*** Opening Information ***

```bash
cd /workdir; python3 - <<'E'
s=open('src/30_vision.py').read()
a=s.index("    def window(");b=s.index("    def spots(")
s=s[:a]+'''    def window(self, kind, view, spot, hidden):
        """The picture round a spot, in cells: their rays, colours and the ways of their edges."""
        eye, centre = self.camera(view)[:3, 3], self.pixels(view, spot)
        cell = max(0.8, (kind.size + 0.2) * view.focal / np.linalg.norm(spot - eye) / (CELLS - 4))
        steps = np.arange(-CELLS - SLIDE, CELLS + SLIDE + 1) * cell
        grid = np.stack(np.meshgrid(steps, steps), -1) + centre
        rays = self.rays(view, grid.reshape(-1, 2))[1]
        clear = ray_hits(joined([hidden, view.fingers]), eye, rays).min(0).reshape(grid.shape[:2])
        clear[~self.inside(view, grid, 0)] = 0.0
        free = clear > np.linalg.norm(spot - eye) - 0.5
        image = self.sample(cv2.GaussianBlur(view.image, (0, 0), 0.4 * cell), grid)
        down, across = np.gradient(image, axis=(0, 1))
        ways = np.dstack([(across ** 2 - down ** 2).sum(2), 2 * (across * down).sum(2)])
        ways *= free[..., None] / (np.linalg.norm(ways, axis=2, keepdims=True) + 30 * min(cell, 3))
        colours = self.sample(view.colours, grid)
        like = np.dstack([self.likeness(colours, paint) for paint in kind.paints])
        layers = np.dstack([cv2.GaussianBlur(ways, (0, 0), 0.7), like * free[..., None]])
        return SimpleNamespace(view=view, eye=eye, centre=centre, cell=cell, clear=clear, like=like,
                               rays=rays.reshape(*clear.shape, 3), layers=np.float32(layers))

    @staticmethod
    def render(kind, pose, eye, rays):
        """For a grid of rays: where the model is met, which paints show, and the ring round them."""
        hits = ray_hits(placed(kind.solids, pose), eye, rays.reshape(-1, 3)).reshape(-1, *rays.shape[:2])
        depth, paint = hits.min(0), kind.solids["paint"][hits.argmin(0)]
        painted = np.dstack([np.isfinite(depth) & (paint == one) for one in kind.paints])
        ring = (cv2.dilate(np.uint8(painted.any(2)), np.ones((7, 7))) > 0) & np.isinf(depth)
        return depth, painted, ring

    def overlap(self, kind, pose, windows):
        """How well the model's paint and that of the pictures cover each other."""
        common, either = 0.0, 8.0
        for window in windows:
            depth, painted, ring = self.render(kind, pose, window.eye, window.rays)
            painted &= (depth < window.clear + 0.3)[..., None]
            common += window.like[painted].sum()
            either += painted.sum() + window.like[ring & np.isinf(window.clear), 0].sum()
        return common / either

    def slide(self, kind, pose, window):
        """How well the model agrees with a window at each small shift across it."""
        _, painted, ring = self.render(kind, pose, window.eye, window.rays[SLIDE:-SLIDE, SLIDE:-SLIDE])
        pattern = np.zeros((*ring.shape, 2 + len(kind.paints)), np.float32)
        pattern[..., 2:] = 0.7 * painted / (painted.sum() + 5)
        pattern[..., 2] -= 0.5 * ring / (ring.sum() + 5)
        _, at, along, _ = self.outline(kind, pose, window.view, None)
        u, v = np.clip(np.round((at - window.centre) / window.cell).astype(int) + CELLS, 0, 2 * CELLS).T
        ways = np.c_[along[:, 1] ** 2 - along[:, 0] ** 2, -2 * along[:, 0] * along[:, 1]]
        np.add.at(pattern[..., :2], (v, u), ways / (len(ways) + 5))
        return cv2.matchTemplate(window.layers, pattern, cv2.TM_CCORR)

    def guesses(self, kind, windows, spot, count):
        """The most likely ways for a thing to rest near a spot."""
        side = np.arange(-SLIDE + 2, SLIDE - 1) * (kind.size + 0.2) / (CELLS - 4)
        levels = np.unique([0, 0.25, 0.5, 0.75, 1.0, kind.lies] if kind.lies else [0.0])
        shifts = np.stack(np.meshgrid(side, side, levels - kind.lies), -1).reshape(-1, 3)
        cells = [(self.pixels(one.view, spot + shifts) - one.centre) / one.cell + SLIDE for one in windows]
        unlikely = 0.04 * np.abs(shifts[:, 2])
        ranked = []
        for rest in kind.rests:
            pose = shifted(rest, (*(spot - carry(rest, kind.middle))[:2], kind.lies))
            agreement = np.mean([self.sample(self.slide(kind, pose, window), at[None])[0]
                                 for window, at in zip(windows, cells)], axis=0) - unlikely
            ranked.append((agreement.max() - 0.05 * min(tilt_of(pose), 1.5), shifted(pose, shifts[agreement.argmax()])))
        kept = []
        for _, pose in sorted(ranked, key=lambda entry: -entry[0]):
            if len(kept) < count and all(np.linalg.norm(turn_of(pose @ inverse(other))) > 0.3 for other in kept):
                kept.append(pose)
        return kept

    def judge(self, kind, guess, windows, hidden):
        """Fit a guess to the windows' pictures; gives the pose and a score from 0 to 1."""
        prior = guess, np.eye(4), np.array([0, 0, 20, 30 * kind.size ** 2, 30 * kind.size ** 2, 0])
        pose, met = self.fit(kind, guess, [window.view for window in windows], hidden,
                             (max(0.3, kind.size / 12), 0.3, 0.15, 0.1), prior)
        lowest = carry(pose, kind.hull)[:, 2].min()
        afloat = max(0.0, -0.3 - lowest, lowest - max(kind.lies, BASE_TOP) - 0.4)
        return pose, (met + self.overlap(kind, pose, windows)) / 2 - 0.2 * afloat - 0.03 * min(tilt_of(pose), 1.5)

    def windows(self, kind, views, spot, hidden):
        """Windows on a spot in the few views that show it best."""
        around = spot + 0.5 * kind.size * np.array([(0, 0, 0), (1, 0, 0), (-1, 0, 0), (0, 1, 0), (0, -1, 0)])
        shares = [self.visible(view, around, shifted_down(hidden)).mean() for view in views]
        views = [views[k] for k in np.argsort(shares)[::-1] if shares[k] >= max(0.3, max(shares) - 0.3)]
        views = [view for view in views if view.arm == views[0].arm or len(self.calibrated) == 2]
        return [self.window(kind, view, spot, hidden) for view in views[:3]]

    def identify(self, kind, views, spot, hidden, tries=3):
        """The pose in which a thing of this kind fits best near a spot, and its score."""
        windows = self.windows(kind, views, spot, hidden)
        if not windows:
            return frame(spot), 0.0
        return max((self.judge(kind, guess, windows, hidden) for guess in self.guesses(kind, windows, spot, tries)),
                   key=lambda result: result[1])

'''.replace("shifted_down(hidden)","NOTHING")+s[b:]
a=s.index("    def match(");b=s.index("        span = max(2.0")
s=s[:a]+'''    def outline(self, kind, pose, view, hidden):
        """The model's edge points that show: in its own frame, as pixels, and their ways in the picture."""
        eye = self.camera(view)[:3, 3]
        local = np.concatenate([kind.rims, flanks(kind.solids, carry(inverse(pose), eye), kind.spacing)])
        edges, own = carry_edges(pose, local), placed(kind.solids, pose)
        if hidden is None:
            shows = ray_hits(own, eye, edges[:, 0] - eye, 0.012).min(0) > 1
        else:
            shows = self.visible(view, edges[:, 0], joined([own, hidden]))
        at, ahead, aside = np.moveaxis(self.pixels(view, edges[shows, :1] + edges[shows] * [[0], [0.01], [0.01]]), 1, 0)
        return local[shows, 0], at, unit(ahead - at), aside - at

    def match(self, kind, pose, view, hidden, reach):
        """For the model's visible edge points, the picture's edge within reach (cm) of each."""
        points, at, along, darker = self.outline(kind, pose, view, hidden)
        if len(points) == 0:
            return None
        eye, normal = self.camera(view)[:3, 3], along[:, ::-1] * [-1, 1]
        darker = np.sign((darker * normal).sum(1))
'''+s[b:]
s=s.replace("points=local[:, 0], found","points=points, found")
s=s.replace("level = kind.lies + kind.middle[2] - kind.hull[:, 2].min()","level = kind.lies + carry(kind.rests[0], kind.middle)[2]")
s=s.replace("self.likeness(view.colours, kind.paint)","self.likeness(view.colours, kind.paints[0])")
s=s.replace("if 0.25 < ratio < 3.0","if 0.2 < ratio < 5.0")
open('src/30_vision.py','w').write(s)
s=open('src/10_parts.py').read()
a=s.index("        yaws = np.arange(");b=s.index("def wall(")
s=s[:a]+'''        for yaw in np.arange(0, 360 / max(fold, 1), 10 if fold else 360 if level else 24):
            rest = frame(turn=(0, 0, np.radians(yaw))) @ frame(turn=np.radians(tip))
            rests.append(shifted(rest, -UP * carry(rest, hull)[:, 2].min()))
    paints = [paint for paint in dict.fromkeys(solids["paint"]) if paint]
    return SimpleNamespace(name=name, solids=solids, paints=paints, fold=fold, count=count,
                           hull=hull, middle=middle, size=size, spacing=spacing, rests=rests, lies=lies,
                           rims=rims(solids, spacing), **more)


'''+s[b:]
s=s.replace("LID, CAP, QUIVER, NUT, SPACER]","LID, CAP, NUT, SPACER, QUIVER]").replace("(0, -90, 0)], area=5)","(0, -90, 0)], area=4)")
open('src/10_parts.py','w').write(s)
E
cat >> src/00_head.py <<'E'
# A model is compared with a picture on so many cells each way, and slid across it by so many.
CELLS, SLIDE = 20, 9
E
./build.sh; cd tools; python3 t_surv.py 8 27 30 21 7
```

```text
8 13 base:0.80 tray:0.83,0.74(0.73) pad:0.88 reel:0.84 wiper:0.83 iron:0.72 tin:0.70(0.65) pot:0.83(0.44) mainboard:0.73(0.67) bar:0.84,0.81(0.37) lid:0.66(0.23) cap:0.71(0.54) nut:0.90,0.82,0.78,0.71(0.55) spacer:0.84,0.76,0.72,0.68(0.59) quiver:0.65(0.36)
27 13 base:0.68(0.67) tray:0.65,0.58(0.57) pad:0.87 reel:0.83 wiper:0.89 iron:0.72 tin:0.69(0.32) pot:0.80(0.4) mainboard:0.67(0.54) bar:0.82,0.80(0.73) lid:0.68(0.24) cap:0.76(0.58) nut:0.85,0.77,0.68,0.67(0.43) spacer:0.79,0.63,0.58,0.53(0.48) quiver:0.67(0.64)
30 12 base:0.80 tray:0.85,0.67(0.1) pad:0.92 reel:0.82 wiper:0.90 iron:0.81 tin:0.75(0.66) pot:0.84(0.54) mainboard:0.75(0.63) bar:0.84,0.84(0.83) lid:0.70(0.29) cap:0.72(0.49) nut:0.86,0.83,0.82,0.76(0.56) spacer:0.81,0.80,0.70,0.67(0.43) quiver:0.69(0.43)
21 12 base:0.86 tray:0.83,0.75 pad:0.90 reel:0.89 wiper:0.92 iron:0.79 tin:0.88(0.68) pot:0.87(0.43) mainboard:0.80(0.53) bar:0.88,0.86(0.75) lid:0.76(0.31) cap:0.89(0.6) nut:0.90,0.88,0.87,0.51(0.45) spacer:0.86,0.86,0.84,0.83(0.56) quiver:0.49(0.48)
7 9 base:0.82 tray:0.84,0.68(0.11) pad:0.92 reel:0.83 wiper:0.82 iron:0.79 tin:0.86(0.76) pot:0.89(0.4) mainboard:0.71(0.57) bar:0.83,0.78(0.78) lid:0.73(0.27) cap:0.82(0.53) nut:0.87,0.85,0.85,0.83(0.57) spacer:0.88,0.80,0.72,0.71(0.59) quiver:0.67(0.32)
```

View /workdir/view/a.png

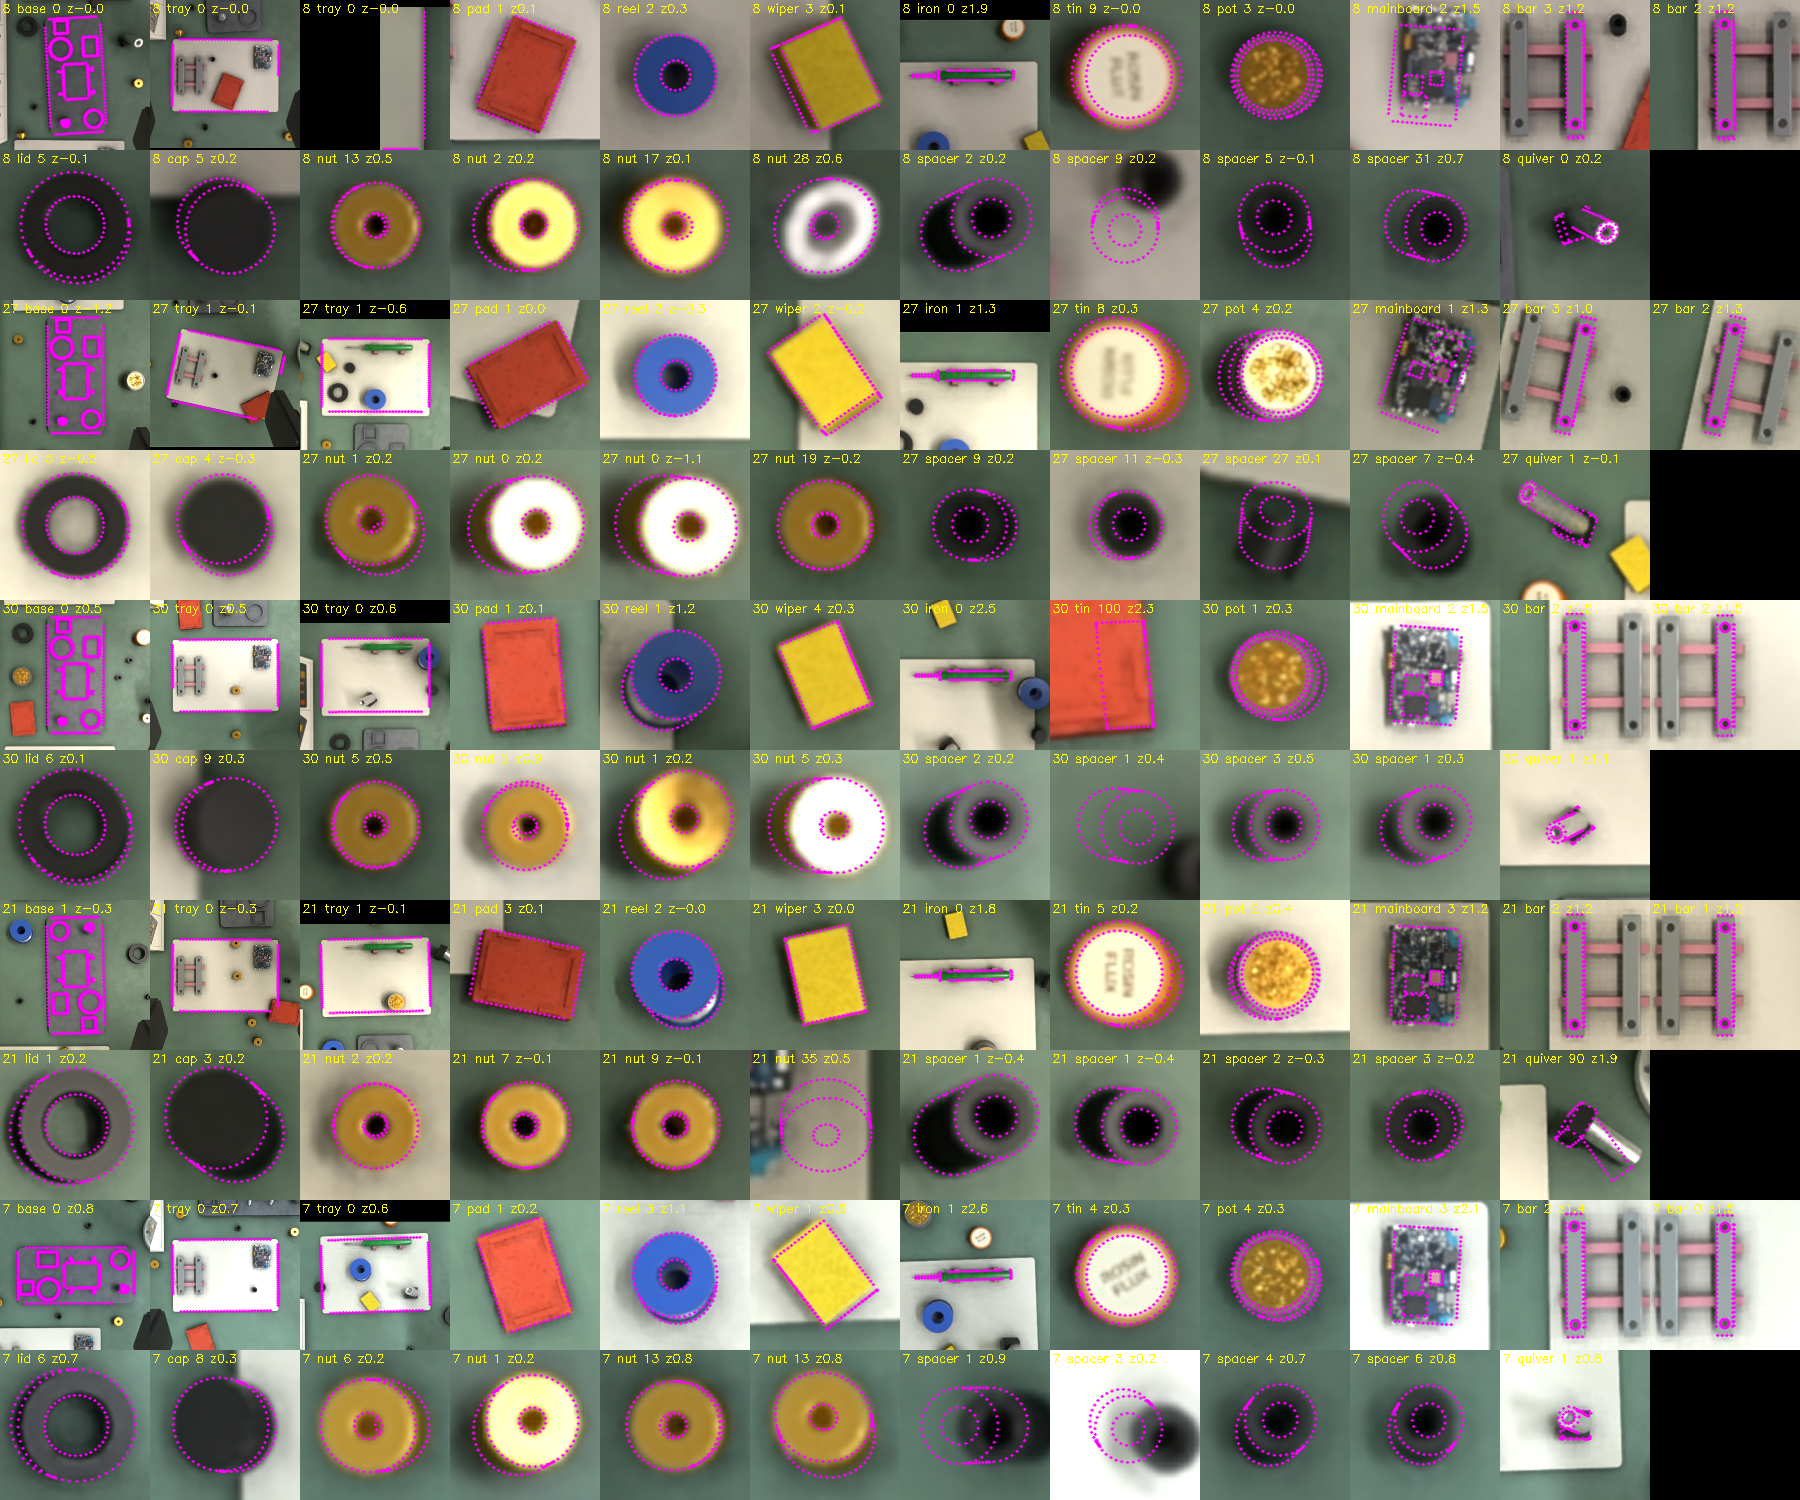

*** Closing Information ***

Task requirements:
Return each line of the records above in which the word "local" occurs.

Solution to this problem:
        local = np.concatenate([kind.rims, flanks(kind.solids, carry(inverse(pose), eye), kind.spacing)])
        edges, own = carry_edges(pose, local), placed(kind.solids, pose)
        return local[shows, 0], at, unit(ahead - at), aside - at
s=s.replace("points=local[:, 0], found","points=points, found")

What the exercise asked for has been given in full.